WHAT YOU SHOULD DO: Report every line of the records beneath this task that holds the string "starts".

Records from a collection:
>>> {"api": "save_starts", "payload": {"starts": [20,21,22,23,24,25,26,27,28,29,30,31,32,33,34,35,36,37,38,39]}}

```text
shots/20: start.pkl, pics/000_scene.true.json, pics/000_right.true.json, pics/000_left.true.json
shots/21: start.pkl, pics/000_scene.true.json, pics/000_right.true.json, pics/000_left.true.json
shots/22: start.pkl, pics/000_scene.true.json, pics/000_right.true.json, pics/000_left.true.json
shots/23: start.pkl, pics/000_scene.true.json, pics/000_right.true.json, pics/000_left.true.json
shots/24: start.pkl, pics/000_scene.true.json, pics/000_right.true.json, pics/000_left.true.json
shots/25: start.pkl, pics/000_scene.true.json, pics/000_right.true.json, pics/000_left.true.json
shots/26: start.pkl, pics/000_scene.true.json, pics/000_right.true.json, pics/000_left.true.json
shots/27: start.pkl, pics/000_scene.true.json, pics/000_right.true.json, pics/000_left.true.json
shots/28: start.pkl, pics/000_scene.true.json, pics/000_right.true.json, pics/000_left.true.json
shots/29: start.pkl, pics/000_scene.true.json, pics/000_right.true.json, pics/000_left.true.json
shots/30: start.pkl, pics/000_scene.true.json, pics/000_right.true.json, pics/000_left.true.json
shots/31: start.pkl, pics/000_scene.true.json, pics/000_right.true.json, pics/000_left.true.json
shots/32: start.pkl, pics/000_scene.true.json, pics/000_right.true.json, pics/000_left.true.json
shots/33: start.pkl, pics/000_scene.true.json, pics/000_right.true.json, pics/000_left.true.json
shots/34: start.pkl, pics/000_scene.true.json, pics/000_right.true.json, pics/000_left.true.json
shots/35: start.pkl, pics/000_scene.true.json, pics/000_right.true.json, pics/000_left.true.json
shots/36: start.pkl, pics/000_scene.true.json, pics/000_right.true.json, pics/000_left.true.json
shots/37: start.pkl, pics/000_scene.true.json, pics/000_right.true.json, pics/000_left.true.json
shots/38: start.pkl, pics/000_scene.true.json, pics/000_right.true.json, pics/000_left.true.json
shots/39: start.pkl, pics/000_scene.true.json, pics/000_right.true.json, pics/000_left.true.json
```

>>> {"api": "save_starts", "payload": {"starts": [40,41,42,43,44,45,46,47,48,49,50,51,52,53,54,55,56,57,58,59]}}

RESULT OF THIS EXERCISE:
>>> {"api": "save_starts", "payload": {"starts": [20,21,22,23,24,25,26,27,28,29,30,31,32,33,34,35,36,37,38,39]}}
>>> {"api": "save_starts", "payload": {"starts": [40,41,42,43,44,45,46,47,48,49,50,51,52,53,54,55,56,57,58,59]}}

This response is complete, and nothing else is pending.